Прищуриваясь, делает шаг вперёд и, нависая надо мной чёрной грозовой тучей, буквально прожигает лицо своими глазами.
Глазами с полопавшимися красными сосудами на белках.
Глазами, в уголках которых проступила сеточка из вен и морщин.
Глазами, отчётливо транслирующими боль, злость и ярость.
Сколько ночей он не спал?
Выглядит крайне уставшим, эмоционально истощённым и измученным.
— Я понимаю, что вы не хотите меня видеть, но…
— Пошла.

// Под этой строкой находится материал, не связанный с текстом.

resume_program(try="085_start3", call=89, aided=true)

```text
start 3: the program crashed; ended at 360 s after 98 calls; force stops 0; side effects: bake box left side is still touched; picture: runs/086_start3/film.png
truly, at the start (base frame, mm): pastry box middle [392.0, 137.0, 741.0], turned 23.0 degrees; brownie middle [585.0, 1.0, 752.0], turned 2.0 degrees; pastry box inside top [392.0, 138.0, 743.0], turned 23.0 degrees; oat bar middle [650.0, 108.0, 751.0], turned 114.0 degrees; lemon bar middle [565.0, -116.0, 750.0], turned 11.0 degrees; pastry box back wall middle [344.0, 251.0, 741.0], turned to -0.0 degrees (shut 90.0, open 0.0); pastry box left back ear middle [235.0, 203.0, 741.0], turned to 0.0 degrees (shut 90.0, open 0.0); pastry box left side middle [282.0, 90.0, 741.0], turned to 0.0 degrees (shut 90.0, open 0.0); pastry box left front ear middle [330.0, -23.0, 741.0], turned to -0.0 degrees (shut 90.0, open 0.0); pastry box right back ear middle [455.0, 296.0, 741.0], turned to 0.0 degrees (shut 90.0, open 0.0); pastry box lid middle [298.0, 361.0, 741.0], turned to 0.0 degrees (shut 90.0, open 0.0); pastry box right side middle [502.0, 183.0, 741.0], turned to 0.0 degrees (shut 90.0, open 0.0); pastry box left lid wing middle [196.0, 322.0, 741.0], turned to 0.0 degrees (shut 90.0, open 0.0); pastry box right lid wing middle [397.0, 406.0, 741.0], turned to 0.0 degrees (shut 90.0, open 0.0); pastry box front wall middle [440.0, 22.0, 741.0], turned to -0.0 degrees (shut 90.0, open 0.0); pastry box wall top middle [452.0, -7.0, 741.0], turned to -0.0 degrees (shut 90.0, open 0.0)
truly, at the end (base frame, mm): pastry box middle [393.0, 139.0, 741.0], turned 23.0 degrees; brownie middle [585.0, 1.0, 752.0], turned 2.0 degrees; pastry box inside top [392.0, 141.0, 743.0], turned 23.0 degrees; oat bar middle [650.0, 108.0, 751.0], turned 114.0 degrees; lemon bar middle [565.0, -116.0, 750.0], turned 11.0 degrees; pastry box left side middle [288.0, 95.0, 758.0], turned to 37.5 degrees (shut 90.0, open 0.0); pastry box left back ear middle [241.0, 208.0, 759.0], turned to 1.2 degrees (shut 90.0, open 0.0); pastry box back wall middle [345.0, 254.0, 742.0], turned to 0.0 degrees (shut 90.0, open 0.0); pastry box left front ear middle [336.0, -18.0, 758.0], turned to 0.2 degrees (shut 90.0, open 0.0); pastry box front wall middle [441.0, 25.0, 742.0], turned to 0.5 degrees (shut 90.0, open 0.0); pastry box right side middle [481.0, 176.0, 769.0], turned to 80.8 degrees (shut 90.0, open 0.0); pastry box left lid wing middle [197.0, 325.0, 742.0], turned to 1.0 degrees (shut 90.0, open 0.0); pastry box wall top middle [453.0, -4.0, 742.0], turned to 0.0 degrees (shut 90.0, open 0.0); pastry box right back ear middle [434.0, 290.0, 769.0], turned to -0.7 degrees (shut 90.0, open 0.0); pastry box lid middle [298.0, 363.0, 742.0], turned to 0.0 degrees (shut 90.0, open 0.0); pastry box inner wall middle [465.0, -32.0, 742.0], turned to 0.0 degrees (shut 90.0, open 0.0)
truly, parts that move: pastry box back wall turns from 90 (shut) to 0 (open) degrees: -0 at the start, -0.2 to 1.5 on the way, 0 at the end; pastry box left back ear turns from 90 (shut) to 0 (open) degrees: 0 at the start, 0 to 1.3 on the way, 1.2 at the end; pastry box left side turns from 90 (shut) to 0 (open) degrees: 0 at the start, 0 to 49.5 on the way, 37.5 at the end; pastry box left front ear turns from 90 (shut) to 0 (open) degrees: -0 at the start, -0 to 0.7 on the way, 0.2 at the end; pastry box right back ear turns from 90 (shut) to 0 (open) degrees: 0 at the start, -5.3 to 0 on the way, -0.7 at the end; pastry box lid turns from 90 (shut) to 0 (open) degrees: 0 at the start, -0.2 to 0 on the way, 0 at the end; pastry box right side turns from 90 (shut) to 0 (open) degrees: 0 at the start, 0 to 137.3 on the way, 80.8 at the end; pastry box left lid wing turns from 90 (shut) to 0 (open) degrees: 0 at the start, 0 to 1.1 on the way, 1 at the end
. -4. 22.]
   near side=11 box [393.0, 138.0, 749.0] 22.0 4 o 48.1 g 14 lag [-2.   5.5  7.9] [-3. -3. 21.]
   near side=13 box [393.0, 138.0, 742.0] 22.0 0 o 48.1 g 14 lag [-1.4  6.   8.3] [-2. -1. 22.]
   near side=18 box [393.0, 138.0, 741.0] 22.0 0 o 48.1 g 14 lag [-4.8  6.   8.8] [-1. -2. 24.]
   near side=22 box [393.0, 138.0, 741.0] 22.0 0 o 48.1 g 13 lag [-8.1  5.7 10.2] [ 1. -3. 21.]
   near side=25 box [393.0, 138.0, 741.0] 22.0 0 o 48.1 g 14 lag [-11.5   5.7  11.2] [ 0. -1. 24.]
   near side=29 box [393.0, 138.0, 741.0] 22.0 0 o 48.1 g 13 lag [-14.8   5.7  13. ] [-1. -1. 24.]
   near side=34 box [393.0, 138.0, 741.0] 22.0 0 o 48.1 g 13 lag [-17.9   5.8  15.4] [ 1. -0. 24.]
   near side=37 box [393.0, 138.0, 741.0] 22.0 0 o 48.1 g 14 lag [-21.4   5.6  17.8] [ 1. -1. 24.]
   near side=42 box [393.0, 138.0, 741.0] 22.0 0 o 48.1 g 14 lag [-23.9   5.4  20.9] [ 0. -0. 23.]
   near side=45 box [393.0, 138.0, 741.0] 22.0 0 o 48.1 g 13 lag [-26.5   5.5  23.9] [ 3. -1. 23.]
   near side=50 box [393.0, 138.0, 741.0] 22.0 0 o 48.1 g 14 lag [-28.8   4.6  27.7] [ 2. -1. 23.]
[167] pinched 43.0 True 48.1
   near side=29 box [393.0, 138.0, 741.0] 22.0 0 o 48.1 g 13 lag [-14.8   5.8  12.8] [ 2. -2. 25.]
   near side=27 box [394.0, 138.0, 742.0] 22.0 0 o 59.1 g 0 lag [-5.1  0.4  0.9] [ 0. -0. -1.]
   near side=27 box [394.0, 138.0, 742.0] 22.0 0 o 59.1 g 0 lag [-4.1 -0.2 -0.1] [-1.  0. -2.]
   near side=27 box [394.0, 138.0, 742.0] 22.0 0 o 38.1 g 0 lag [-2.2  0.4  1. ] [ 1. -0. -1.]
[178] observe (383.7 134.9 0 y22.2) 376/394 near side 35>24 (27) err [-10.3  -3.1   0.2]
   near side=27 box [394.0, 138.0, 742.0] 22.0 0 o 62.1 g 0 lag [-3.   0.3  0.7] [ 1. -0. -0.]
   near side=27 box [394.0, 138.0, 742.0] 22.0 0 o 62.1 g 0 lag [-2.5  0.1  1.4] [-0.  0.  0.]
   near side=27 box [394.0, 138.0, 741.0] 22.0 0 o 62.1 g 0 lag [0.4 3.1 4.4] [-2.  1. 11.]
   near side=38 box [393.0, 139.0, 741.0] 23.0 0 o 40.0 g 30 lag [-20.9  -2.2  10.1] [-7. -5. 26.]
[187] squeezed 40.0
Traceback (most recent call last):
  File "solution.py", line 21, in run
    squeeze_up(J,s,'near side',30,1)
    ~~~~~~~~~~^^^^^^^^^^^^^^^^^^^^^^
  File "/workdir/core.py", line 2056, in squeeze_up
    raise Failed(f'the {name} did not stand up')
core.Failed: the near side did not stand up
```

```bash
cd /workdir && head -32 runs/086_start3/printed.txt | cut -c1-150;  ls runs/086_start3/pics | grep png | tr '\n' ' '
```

Вон.
Эти слова сказаны не громко, но столько в них лютого гнева, что еле сдерживаюсь, дабы не зарыдать.
— Ян…
— Не вмешивайся, Беркут, — пресекает попытку мужчины влезть в наш разговор.
Беркут.
Перевожу взгляд на него. Это ведь тот самый крёстный из Москвы, у которого Марсель собирался просить помощи.
— Мне… нужно к нему, — голос предательски дрожит, но я всё равно стараюсь показать, что отступать не намерена.
— А мне нужно, чтобы мой сын вернулся к жизни, — ядовито цедит Абрамов-старший сквозь зубы.
— Ян Игоревич…
Чувствую, как по щекам скатываются горячие слёзы.
— Проваливай отсюда.
— Я прошу вас, — судорожно выдыхаю. — Дайте мне с ним увидеться.
— Нет.
— Просто позвольте…
— Я сказал нет! — повторяет жёстко и уходит.
Уходит!
— Что с ним? Почему Марсель до сих пор в реанимации? Он в сознании? Скажите! Ян Игоревич, сжальтесь надо мной! — в порыве безысходности бросаю.
Секунда.
Две.
Три.
— Он в медикаментозной коме, — произносит убито, касаясь пальцами железной ручки двери.
Я не знаю, что это значит, но слово «кома» — звучит очень-очень страшно.
Тишина оглушает меня, дезориентируя.
В ушах неприятно звенит и пульсирует.